As argued in Chapter 3, the capitalistic ideology of Google is embodied by PageRank’s

‘authority’, where high rank reflects what is considered valuable or important, and ‘[m]ost likely, these are the pages to which someone performing a search would like to direct his or her attention’(Google 2014). In the Feedback section of The Anatomy of a Large-Scale Hypertextual Web Search Engine (1998), Brin and Page explain that parameters such as ‘type-weights’ and

‘type-prox weights’ need to be determined for ranking search results. Brin and Page further divulge that ‘[f]iguring out the right values for these parameters is something of a black art. In order to do this, we have a user feedback mechanism in the search engine’ (1998:110). It became Brin and Page’s ‘trusted user’ who interacts with the search engine and reinforces this

‘preferential attachment’ by clicking on links mostly found on the first page of Google. The

‘trusted user’ thereby actuates the ‘relevance’ and ‘quality’ of the search results by supplying feedback and data that Google saves and incorporates it into subsequent search results.

However, as discussed in Chapter 5, authority has transitioned to authenticity, with the language of Trusted Users’ queries determining not only ranking but personalisation. Brin and Page recount their experiments with PageRank of ‘increasing the weight of a user’s home page or bookmarks,’ thereby alluding to the notion of personalisation as another key innovation to Google’s search engine (ibid:112). As they mention in their Future Work section they planned to

support user context [locative data], and result summarization.
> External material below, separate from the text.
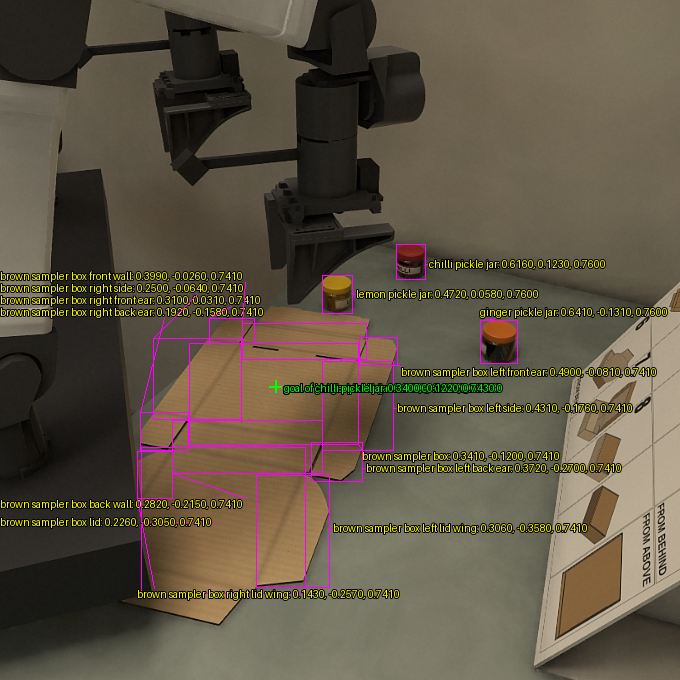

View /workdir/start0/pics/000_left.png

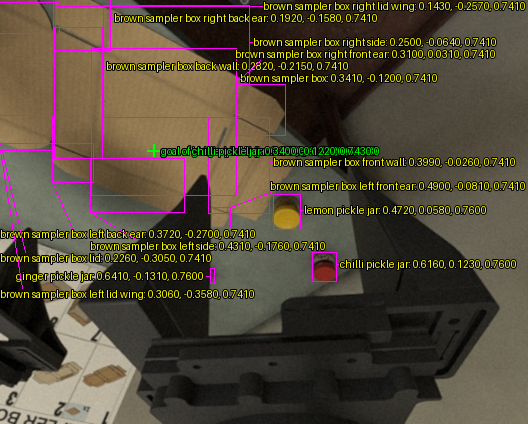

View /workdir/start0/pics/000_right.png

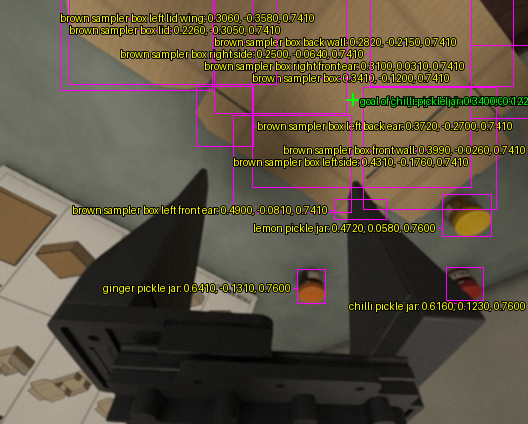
Then when we modify the ranking function, we can see the impact of this change on all previous searches which were ranked (ibid:111).

These adjustments determined the ranking function, as did the previous searches [search history]

and the impact of these changes resulted in personalisation. Brin and Page also made it known they had not done an ‘extensive user study’ to test the quality; instead they invited the reader to test out Google, to click on links, some of which were advertisements.

2.6 Impressionable Subject

User feedback has always played a salient role in the history of advertising. As elucidated in Chapter 3 and 5, the way in which audiences were created for advertising in early ‘push’ media such as television was one directional and there was no possibility for immediate feedback. As Lucas D. Introna points out, the business model of advertising regarding the present-day internet is ‘historically contingent’, that is, it is ‘neither inevitable, nor the only possibility’ (Introna 2016:26). Introna draws on a Foucauldian genealogy of the technical practices that make up the history of online display advertising and breaks the narrative down into four ‘enactments’: the gazing subject, the animated subject, the individuated subject and the branded subject, in order to map out how the impressionable subject ‘becomes’. The gazing subject is captured and controlled by the GUI (which was invented in 1979, before the hyperlink) and unlike the push media curated by publishers of yesteryear, the pull or agency of the subject is enacted with their clicking on banner ads (the first currency of the internet) (ibid:29-32). With advances in

interface development, such as the GUI and personalisation, viewers could see advertisements that were targeted at them. At exactly the right moment the ‘animated subject’ shows interest by clicking and interacting, with the amount of revenue generated determined by the ‘conversion rate’ of impressions (ibid:32-35).